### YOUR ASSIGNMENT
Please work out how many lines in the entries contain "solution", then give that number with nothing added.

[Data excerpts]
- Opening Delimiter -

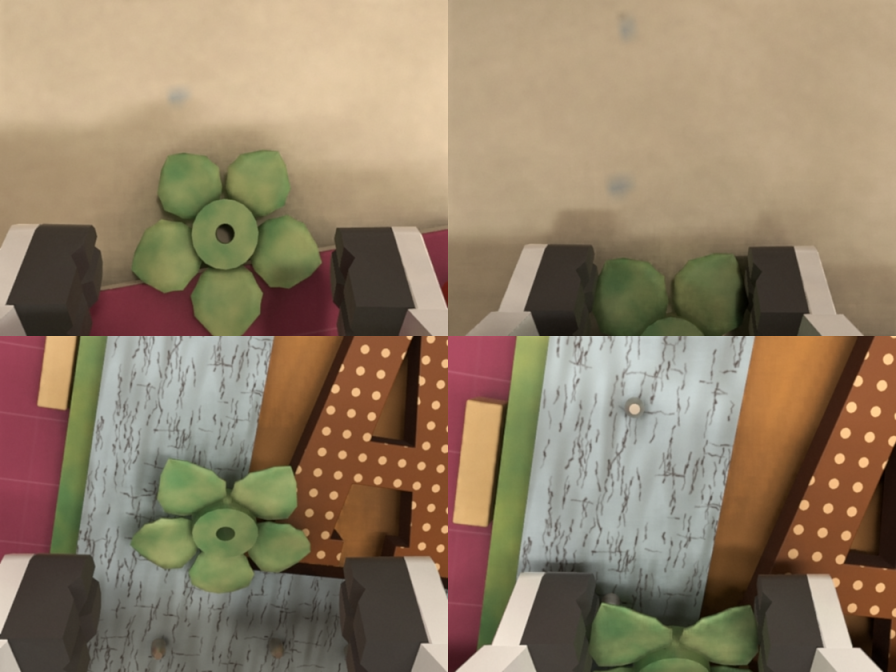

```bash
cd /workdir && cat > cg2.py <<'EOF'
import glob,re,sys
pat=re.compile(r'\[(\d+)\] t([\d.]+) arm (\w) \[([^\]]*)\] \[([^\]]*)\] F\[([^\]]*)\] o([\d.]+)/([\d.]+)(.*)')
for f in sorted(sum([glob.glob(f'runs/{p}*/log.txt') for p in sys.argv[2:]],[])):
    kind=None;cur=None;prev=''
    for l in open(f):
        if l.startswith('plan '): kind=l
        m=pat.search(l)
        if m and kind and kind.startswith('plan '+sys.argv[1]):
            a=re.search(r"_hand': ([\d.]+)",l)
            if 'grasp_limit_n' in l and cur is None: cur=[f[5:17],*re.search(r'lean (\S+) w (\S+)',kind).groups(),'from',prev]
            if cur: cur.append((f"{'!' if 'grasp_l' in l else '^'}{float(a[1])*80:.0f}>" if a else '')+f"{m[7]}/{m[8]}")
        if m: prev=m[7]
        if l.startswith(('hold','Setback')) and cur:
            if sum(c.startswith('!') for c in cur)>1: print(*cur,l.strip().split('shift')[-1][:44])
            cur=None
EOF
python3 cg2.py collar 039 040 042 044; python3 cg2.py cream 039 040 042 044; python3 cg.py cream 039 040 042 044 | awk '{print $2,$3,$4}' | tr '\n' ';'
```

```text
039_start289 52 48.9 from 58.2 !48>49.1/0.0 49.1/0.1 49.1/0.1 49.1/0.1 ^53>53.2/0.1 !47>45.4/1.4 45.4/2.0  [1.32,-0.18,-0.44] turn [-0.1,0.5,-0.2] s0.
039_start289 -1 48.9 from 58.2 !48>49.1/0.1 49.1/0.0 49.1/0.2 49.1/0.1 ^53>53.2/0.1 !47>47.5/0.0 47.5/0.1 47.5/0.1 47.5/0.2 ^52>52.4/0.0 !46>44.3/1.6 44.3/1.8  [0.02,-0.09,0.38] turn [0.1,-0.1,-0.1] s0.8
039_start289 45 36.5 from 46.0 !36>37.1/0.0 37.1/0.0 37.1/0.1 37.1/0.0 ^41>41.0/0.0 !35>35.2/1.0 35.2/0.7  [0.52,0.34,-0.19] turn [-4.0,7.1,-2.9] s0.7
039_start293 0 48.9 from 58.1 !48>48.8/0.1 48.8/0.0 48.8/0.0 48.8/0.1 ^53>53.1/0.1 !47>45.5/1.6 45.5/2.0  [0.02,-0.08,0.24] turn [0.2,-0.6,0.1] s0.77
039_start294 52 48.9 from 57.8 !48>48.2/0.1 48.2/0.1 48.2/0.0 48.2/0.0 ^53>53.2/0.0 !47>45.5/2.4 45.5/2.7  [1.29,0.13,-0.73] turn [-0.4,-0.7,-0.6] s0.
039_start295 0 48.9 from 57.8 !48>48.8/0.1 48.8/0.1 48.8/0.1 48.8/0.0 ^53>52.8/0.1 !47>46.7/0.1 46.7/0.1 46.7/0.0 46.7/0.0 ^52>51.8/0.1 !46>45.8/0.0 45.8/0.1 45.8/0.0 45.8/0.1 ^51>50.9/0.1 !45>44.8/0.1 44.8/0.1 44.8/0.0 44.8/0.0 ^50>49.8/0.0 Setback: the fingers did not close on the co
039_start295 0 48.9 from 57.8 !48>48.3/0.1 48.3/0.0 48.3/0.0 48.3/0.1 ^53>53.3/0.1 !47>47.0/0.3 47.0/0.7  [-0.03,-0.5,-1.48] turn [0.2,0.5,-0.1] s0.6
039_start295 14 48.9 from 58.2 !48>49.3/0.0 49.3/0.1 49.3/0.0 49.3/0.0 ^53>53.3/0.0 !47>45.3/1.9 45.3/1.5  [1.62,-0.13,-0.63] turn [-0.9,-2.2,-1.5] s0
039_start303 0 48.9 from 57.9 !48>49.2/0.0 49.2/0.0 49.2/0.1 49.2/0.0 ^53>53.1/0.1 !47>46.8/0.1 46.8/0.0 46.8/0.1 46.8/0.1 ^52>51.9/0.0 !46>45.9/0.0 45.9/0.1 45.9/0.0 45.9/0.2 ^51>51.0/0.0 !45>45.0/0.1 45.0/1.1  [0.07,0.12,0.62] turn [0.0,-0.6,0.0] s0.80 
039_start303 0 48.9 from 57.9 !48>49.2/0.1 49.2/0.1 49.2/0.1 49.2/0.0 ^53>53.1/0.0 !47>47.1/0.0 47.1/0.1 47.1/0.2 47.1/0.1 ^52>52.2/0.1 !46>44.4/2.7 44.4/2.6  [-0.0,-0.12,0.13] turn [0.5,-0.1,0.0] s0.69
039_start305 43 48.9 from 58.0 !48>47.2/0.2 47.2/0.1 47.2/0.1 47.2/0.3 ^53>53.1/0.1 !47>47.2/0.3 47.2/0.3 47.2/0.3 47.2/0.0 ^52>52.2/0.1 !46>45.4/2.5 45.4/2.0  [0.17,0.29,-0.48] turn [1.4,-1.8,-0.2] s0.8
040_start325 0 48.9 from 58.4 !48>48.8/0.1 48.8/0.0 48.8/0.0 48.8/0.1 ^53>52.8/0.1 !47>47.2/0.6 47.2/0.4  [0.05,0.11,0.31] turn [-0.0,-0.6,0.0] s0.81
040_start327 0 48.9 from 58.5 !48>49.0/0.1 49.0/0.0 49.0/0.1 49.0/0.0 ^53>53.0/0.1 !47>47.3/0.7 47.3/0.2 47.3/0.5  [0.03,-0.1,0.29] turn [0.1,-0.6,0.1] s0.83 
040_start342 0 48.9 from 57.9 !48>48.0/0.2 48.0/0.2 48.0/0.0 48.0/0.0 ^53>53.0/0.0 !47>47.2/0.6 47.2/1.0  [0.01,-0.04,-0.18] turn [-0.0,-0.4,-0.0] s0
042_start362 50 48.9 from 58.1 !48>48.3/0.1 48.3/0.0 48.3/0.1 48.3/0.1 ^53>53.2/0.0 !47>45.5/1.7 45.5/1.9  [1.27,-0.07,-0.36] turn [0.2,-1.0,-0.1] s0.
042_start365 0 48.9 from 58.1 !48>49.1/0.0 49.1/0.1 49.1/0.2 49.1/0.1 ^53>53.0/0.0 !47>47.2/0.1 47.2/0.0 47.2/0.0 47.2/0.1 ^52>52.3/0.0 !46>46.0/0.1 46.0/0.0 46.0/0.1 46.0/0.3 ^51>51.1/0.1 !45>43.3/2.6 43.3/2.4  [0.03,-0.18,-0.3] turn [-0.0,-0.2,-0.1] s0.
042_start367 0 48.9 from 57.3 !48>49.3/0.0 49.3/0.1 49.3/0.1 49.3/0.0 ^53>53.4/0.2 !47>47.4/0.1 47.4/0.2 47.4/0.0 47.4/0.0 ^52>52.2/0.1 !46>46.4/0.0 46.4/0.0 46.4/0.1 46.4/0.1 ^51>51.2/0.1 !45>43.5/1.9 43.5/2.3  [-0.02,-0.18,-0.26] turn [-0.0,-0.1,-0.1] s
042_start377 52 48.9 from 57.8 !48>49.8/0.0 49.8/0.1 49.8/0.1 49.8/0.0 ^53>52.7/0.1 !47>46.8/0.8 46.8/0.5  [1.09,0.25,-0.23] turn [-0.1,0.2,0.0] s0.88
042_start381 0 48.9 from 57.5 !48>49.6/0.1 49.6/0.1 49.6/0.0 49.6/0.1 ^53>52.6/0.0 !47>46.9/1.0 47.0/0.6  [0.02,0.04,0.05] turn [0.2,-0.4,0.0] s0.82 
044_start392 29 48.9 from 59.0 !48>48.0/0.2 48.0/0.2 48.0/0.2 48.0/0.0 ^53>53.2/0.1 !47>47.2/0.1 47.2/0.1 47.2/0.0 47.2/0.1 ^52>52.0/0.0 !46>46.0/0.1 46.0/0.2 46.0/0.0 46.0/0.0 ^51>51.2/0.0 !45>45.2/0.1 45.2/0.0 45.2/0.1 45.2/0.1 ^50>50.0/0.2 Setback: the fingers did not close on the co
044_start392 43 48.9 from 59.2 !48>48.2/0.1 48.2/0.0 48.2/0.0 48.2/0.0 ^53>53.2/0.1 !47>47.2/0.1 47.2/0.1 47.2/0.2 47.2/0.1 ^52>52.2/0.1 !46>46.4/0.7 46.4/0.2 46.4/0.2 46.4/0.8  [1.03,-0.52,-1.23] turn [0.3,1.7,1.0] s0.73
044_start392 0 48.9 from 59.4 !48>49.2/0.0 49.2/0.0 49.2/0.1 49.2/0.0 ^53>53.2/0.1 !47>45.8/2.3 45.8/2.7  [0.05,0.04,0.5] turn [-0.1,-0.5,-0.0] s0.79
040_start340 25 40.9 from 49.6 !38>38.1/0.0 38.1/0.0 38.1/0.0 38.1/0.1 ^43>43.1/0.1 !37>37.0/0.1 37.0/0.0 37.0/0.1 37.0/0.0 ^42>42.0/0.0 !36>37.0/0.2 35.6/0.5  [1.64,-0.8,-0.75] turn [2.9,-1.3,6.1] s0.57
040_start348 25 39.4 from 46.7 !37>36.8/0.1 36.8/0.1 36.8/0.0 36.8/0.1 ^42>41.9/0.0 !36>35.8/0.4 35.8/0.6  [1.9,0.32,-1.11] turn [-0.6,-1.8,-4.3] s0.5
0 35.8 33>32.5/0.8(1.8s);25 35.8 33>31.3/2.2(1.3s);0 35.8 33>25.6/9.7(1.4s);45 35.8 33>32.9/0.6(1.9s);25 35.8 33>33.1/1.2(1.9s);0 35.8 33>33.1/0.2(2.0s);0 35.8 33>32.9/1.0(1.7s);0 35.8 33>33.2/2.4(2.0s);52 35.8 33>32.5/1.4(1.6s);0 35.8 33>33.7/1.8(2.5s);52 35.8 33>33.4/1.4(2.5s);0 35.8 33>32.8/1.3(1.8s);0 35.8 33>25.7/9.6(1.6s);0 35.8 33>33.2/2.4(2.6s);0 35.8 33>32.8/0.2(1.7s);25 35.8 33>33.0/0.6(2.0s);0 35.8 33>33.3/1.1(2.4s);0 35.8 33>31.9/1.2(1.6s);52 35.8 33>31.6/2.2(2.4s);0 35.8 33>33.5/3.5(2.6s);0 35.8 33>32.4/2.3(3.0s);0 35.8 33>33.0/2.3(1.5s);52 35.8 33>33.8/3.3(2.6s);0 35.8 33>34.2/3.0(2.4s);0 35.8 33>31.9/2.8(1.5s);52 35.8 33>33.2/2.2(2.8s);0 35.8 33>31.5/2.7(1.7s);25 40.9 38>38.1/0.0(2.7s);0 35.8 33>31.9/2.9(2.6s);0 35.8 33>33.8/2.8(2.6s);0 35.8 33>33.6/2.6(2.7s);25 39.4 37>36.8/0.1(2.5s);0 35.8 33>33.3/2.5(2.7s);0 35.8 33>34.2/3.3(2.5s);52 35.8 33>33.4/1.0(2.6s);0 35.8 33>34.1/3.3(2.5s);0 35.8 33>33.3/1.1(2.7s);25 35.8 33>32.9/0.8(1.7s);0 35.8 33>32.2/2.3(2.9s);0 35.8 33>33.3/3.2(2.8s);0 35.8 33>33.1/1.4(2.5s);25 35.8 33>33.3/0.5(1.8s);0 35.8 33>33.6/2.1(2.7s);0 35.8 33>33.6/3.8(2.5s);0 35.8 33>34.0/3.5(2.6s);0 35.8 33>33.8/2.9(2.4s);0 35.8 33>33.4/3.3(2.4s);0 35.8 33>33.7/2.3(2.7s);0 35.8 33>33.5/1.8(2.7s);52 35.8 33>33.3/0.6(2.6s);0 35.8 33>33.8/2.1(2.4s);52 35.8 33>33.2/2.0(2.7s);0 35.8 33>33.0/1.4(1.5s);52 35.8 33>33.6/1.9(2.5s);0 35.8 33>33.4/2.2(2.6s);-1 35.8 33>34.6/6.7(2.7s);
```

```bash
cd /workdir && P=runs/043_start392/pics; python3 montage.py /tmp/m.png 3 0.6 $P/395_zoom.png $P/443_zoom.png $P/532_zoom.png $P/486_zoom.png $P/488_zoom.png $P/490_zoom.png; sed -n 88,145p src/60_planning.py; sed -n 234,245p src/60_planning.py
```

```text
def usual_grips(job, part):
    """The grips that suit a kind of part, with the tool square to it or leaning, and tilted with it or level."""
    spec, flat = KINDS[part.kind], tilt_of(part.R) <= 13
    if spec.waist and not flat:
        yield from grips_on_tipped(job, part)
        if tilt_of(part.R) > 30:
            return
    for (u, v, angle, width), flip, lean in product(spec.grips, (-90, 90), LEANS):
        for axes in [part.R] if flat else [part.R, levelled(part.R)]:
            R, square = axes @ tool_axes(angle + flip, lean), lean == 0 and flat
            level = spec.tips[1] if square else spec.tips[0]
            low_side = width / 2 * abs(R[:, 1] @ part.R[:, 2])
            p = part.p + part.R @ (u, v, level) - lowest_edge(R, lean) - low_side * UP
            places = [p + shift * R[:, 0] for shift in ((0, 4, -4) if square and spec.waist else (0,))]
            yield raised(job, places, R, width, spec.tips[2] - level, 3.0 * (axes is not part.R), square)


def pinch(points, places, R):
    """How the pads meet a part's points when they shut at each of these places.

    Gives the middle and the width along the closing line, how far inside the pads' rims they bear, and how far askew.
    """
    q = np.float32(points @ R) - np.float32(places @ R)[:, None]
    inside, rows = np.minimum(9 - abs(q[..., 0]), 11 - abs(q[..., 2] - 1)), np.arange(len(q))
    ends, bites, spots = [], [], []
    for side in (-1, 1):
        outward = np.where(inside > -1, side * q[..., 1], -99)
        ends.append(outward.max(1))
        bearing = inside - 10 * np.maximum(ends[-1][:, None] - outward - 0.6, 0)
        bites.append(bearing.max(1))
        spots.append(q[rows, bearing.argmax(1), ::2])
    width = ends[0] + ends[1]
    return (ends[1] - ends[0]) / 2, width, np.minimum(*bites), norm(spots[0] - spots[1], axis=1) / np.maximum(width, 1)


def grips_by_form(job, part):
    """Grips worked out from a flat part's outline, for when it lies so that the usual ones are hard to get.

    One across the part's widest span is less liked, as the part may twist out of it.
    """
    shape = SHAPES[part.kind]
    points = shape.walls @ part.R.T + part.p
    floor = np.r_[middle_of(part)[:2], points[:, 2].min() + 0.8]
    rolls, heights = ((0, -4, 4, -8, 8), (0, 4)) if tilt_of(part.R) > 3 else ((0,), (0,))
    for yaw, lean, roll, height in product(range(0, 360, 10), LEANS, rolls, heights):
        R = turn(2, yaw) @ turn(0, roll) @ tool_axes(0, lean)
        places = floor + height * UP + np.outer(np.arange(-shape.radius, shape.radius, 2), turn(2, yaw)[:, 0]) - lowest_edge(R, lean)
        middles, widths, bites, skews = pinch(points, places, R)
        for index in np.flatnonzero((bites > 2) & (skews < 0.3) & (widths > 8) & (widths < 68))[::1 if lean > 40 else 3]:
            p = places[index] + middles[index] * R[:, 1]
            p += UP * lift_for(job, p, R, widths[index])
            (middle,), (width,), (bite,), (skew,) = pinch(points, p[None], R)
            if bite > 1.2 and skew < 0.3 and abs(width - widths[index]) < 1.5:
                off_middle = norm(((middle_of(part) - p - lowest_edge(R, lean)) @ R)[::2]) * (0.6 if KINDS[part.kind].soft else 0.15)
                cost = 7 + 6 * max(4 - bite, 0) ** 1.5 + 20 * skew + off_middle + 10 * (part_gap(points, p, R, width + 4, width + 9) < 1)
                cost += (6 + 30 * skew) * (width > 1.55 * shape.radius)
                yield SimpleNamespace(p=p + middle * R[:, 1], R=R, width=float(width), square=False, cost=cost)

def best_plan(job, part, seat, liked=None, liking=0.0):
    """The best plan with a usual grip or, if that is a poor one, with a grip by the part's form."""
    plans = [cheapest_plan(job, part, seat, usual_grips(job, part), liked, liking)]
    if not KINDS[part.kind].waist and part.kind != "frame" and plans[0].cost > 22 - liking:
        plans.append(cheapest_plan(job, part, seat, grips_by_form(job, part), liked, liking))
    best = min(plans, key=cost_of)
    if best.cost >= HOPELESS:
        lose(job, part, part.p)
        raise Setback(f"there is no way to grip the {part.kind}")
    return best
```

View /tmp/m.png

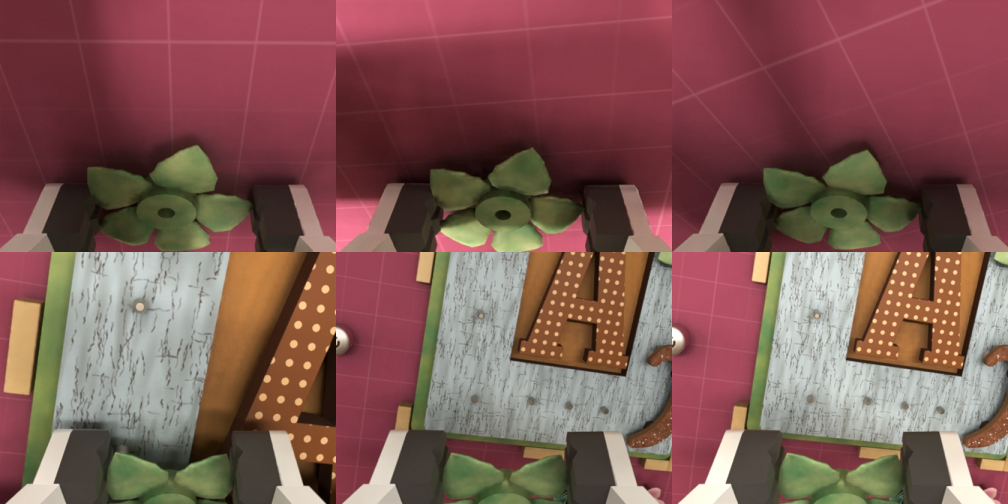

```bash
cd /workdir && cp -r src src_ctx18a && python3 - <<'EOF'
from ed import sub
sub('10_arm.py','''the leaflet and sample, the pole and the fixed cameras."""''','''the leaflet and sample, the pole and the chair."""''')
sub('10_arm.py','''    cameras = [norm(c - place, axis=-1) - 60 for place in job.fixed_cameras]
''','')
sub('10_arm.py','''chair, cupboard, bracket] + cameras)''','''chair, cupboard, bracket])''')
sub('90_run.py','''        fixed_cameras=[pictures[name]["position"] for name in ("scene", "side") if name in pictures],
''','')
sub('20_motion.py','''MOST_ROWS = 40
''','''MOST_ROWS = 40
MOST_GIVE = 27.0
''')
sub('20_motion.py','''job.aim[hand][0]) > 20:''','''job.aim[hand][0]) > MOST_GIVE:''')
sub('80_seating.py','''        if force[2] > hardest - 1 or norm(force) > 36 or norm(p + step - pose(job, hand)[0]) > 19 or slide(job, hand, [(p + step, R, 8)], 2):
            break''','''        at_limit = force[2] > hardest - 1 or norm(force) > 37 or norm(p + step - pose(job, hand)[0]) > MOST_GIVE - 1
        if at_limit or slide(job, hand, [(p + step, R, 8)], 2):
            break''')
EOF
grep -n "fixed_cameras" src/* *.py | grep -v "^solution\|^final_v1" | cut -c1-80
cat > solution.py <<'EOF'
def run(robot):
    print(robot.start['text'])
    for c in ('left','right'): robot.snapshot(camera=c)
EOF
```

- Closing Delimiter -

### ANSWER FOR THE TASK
2